Простой член правления крутоярского торгового банка, частный поверенный Павел Дмитрич, являлся страшной силой, как маховое колесо, приводившее в движение всю машину. От него зависело все. Директор банка и председатель правления являлись только декорацией, а все дела вершились Павлом Дмитричем. Он знал все купеческие дела не только в Крутоярске, а и далеко дальше, поскольку они были связаны с этим крупным хлебным центром, державшим в своих руках громадную хлебную площадь и кровные интересы самых солидных и старинных фирм вроде Савелия Федорыча. Значение Павла Дмитрича достигло своего апогея благодаря охватившему край голоду. Купечество среднего разбора разорялось наповал, и от Павла Дмитрича зависела жизнь и смерть: один протестованный вексель убивал навсегда торговое имя, отказ в учете делал фирму несостоятельной и т. д. Благодаря банку создалась самая убийственная конкуренция - пользовавшиеся неограниченным кредитом ставили цену, устраняя соперников, и овладевали рынком. Бороться на этой почве среднему купечеству не было никакой возможности, и оно запутывалось все больше.
Старик Савелий Федорыч, один из крупных хлеботорговцев, долго выносил эту систему благодаря своему капиталу и широкому доверию, каким пользовался в коммерческом мире; но голодный год убил его, - некому было доверять, а свои средства были заложены в долгосрочное дело. Чтобы продолжить работу, нужно было иметь живой капитал, и вот седой старик сидел в швейцарской, терпеливо ожидая, когда появится всесильный Павел Митрич, от которого зависело, открыть ему кредит или не открыть.
Это был первый опыт и опыт тяжелый, тем более, что дела Савелия Федорыча были расстроены тем же банком, создавшим сильных конкурентов, работавших на чужие капиталы.
II
Деловое банковское утро началось. Целый рой служащих разместился за своими конторками и письменными столами. От публики эти служилые люди были отделены металлической решеткой, натянутой между дубовыми столбиками.

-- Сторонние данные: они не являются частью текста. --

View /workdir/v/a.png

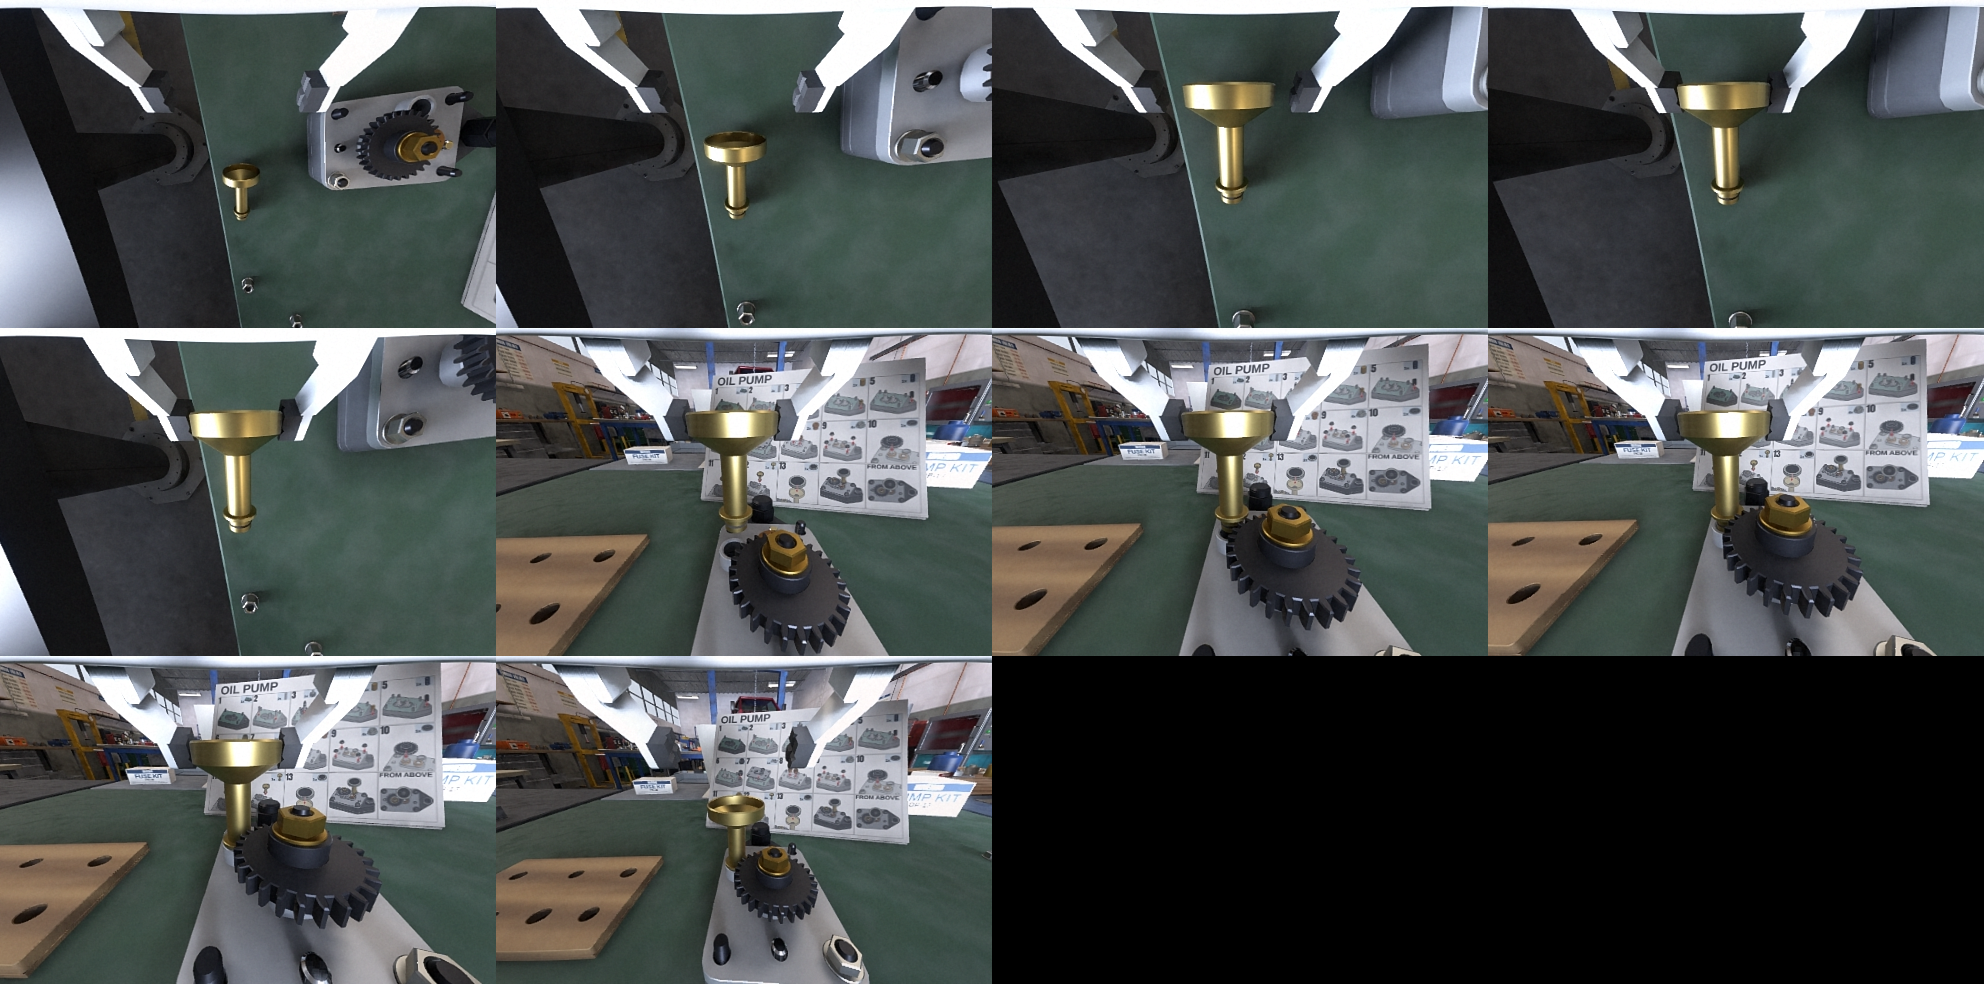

Отдельное помещение занимали кассир и артельщик, выдававший деньги. Кабинеты директора, членов правления и учетного комитета помещались в отдельных комнатах. В приотворенную дверь виден был только директорский кабинет с громадным зеленым столом, за которым неподвижно сидела, точно замороженная, фигура самого директора Карла Францовича, аккуратного и степенного остзейского немца. Он обладал способностью высиживать совершенно неподвижно целые часы. Присутствие жизни в этом банковском автомате выражалось только в движении руки, подписывавшей бесконечные бумаги, да в конвульсивном вздрагивании левого глаза, - у Карла Францовича был тик. Принимал посетителей Карл Францович с леденящей торжественностью, говорил каким-то глухим, покойницким голосом и только в редких случаях удостаивал взглядом того, с кем разговаривал. Это была сама судьба, безжалостная, неумолимая и строгая, как и следует быть судьбе. Неопытные люди со страхом вступали в директорский кабинет, ожидая здесь решения своей участи, а опытные знали, что Карл Францович служил только для выставки, вроде тех деревянных манекенов, каких выставляют в окнах модных магазинов, и что судьба зависит совсем не от него.